Life at a cat shelter is never static.  I went out of town for three days this weekend, and came back to find that eight cats had been adopted and eleven new ones admitted to take their place.  Those are just numbers, of course…it’s rare that we are able to appreciate the stories behind the numbers.  If ever there were a time for me to step back and reflect on the impact of the work we do here, though, it would be this one.

I was in California for a memorial service.  My grandfather passed away last Fall, and the family was only now, at the beginning of Spring, finally able to gather together and scatter his ashes in Monterey Bay.  I won’t go into the emotional impact this trip or his passing had on me, but I will say (and perhaps I should apologize for the cliché) that my grandfather was pivotal in making me the person I am.  Above everything, he valued his capacity to care for his friends and family, and he seldom if ever expected anything in return.

My job in the Tree House Clinic has given me the ability to exercise the values that he passed on to me and to all the people who loved him.  While I am by no means the sort of magnanimous man that my grandfather was, I like to think that the work I do here would make him proud, that by caring for sick and injured beings (even though they may not be human beings), I am increasing my capacity to do the occasionally thankless business of sacrificing myself in some way for the good of others, something he never stopped doing.

Of course, I should temper this high praise for my own work with some harsh modesty:  I often get incredibly tired of my job; I think we all do.  Every day we see illness and death, an overpopulation problem that seems hopeless, a public that largely does not understand or care about the things we do, and an economy that cannot support non-profit organizations’ abilities to operate at anything but a bare-bones level.  It’s tiring, frustrating, and sometimes incredibly difficult work, and I say that not to pat myself on the back for doing it, but to reiterate that these moments when I am reminded of its value are few and far between.

I’m working toward vet school right now, trying to maintain my sanity as I struggle through monotonous science classes, and trying to keep in my sight that some day, as a veterinarian, I might be able to make a difference in the lives of both animals and their caregivers for decades to come.  But as the stress of this hypothetical career path mounts, I forget that, to a lesser extent, I’m already serving that same purpose.

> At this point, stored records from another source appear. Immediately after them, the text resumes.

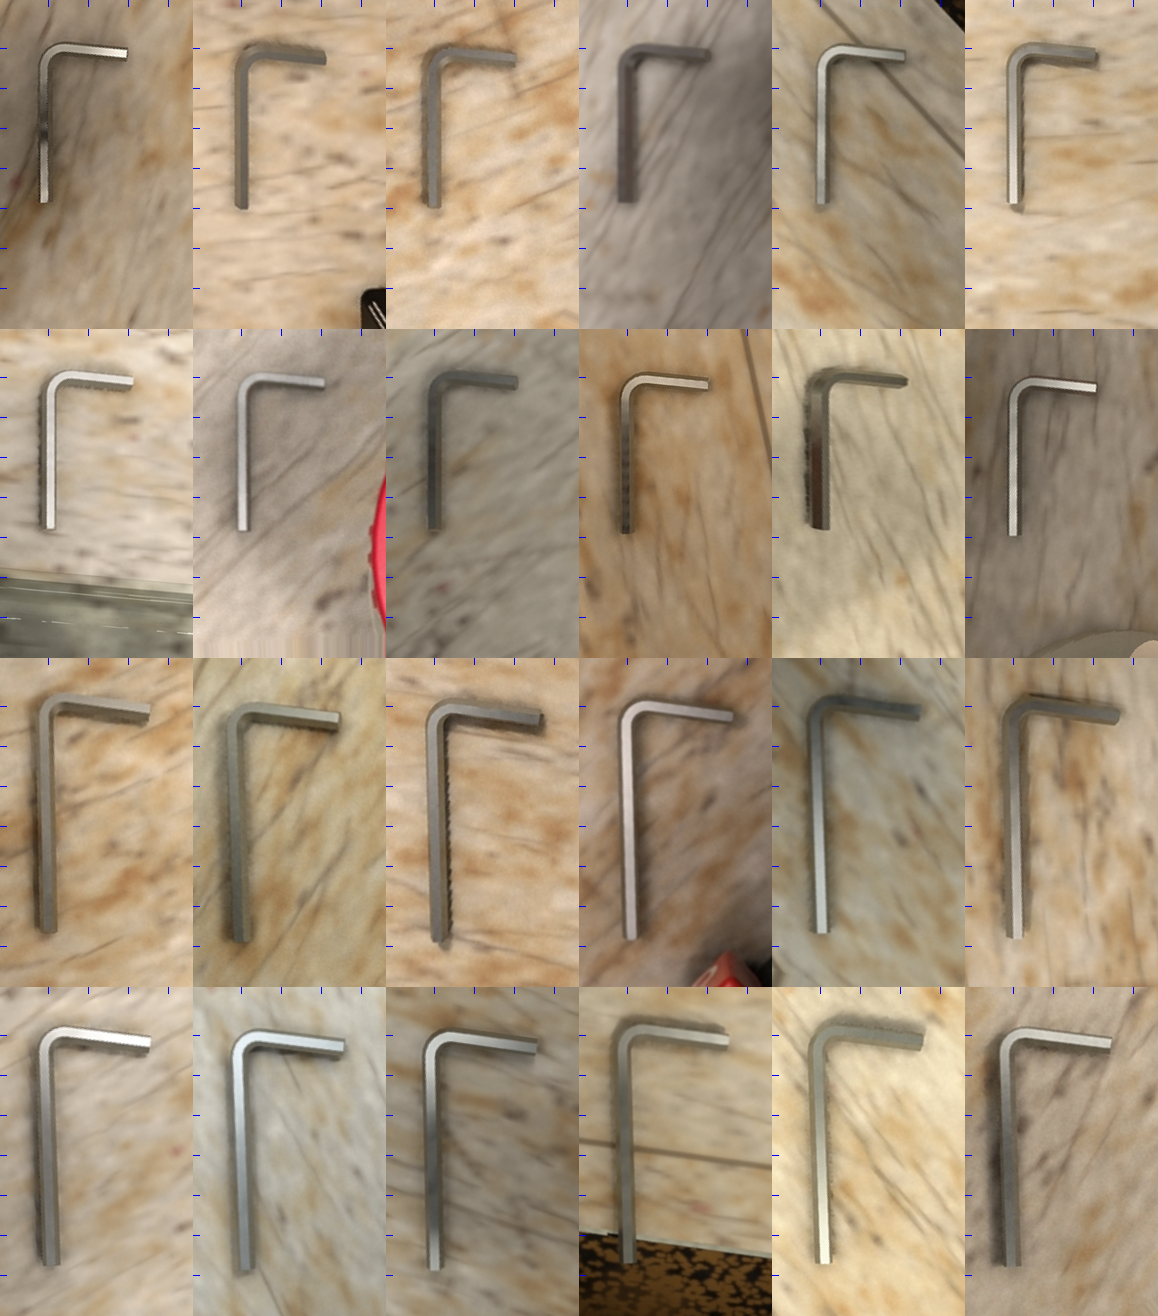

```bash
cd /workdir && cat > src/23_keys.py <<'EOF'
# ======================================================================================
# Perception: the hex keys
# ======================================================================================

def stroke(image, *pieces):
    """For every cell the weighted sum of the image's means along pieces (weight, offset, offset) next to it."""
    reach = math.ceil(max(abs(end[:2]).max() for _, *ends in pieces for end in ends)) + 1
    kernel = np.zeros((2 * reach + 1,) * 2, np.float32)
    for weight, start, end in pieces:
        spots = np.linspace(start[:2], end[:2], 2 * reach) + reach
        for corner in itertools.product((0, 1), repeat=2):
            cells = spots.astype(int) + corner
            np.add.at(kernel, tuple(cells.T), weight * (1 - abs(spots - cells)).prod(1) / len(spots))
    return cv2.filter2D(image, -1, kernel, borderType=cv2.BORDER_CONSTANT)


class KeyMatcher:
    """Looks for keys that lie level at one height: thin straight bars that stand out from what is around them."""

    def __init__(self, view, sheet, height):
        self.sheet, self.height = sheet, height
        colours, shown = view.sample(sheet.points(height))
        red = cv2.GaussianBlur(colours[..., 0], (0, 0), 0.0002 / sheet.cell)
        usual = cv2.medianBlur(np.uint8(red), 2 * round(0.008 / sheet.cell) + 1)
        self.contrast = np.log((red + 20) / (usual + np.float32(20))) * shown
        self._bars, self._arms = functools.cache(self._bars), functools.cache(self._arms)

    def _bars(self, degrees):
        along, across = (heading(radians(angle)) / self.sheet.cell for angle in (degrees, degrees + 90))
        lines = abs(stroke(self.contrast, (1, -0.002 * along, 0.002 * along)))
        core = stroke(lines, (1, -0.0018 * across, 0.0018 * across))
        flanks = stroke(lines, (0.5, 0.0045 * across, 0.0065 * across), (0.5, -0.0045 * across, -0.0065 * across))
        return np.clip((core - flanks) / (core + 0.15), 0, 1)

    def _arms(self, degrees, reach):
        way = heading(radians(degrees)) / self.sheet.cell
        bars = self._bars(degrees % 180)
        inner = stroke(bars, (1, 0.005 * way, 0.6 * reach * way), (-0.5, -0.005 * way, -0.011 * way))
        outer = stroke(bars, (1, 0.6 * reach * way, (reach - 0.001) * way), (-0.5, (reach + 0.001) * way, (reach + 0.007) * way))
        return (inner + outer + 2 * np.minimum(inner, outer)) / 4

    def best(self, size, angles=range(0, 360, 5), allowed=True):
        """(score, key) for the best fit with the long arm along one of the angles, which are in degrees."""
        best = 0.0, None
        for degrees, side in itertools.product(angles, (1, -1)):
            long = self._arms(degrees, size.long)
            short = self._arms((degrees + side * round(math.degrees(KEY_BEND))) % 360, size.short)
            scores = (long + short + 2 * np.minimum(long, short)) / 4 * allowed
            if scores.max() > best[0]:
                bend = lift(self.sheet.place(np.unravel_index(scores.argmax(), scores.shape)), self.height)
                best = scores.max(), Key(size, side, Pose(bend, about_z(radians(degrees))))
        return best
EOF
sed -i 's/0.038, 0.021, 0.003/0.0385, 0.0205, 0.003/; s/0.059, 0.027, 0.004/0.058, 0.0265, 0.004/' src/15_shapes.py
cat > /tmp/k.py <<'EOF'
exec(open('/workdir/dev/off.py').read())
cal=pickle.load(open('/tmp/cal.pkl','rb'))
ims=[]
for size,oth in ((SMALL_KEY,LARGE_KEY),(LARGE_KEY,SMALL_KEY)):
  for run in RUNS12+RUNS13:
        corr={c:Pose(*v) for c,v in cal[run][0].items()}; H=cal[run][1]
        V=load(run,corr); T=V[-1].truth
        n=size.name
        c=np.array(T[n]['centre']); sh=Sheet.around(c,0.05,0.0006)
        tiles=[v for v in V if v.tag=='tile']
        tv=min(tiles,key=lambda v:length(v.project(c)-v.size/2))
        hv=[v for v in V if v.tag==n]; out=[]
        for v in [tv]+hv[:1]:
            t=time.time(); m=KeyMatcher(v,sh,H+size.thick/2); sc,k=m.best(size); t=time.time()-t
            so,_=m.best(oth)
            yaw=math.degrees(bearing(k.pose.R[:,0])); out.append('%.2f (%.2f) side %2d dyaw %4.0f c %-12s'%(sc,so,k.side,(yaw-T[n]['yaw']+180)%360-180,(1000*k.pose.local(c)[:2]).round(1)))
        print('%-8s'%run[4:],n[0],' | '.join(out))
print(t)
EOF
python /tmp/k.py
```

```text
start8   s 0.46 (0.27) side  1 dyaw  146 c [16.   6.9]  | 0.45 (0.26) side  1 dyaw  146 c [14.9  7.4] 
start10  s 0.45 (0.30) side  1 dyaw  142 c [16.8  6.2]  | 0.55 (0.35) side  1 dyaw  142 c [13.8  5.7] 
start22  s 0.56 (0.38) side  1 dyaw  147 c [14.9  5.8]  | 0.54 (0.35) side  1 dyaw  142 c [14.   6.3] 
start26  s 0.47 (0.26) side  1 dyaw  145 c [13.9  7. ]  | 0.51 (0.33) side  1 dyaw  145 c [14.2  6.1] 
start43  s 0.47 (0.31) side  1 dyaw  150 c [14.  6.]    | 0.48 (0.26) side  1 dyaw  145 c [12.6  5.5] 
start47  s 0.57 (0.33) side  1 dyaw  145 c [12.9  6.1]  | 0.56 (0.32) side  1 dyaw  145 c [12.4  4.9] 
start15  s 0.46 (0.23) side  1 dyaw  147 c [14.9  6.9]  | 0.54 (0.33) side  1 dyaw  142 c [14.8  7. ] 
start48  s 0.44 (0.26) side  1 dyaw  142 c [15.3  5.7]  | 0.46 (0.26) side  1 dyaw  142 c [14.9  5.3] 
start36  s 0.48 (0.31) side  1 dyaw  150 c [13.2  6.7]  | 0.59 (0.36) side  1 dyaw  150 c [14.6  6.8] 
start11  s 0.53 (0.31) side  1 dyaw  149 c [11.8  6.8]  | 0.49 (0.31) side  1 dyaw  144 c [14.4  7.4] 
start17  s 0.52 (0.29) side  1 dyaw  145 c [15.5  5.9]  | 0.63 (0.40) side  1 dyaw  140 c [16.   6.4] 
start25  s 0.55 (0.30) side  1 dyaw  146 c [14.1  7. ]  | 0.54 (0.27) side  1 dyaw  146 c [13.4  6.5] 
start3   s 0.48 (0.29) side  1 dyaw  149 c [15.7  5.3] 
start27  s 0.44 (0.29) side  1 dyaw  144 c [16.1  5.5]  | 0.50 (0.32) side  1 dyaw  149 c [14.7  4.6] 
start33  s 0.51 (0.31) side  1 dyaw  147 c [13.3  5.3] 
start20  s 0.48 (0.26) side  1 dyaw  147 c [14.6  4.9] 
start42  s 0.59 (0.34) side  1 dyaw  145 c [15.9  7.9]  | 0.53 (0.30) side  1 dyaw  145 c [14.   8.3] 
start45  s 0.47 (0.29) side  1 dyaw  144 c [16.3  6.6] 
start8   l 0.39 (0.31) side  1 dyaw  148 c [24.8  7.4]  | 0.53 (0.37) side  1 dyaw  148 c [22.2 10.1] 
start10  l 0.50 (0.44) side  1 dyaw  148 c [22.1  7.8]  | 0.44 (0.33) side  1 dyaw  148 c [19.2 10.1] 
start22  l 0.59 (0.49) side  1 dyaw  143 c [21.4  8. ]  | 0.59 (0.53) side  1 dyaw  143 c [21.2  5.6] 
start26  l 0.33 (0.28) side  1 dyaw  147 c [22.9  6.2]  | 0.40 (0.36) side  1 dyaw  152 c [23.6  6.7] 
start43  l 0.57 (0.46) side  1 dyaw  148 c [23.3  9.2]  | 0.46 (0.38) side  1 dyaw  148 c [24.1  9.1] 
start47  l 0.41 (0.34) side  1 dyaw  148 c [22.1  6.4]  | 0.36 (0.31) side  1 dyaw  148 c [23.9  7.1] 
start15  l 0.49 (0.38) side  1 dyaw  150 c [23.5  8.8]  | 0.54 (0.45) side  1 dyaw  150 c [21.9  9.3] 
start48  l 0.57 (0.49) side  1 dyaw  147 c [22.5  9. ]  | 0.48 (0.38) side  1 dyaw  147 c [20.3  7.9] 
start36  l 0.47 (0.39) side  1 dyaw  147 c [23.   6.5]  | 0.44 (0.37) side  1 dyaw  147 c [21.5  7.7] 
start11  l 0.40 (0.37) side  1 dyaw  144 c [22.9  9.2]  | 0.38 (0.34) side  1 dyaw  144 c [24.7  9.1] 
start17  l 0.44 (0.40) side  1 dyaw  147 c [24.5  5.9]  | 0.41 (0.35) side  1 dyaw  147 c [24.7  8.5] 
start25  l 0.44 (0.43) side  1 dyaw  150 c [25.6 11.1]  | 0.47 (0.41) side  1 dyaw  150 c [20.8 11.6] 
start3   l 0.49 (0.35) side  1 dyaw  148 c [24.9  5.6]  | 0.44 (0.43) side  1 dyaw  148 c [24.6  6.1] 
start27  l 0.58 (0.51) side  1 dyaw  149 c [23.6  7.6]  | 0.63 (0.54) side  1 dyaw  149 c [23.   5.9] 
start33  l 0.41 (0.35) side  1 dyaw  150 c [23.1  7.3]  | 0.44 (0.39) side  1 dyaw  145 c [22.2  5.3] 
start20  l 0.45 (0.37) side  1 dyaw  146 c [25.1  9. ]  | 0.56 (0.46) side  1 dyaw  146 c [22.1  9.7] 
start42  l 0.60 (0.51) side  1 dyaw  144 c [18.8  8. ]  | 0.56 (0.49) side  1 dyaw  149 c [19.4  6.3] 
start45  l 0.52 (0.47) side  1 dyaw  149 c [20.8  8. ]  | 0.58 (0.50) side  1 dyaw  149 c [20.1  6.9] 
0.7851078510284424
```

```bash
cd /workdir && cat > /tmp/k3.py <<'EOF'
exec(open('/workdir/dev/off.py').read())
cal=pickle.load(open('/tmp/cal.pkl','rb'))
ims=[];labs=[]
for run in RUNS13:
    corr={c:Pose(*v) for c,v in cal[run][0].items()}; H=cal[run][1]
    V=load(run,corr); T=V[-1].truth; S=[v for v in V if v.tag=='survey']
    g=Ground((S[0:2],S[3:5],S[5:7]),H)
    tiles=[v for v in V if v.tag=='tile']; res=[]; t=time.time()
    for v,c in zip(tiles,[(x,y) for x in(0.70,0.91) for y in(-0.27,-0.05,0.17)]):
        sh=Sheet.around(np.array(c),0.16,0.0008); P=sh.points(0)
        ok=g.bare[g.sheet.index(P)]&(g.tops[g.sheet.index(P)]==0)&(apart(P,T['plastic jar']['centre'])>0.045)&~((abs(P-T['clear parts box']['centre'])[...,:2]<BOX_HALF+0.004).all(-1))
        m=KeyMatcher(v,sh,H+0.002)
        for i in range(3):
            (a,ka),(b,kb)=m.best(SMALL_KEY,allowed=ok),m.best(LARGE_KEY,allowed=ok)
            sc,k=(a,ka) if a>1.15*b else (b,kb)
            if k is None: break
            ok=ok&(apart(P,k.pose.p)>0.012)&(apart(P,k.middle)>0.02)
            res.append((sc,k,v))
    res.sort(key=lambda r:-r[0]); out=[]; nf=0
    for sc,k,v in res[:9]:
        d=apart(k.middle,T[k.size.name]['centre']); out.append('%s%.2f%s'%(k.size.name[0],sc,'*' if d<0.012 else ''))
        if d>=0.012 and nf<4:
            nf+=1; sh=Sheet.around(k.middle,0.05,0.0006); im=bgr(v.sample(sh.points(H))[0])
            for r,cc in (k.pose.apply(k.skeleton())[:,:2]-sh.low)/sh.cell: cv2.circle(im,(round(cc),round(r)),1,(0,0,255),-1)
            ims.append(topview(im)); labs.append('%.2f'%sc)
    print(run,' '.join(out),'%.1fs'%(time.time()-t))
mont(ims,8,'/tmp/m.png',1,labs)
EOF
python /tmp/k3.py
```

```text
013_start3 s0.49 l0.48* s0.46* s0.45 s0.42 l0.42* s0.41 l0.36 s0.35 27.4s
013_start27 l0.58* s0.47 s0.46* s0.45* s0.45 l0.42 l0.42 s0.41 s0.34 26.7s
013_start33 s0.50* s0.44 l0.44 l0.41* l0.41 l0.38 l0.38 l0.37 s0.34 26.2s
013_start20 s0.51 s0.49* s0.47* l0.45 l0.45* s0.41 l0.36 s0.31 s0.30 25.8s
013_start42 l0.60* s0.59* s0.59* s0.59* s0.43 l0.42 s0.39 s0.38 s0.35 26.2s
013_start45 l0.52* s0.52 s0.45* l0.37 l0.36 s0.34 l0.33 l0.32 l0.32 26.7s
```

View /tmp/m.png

Those eight cats that were adopted while I was away:  some of them weren’t eating on their own in their time here and had to be syringe-fed by clinic workers so they wouldn’t take ill and die; some of them were terrified by humans and had to be coaxed and calmed by Tree House employees and volunteers before they stood a chance at finding homes; some of them had and still have serious illnesses, and wouldn’t have stood a chance at survival if left on the streets from which we took them in.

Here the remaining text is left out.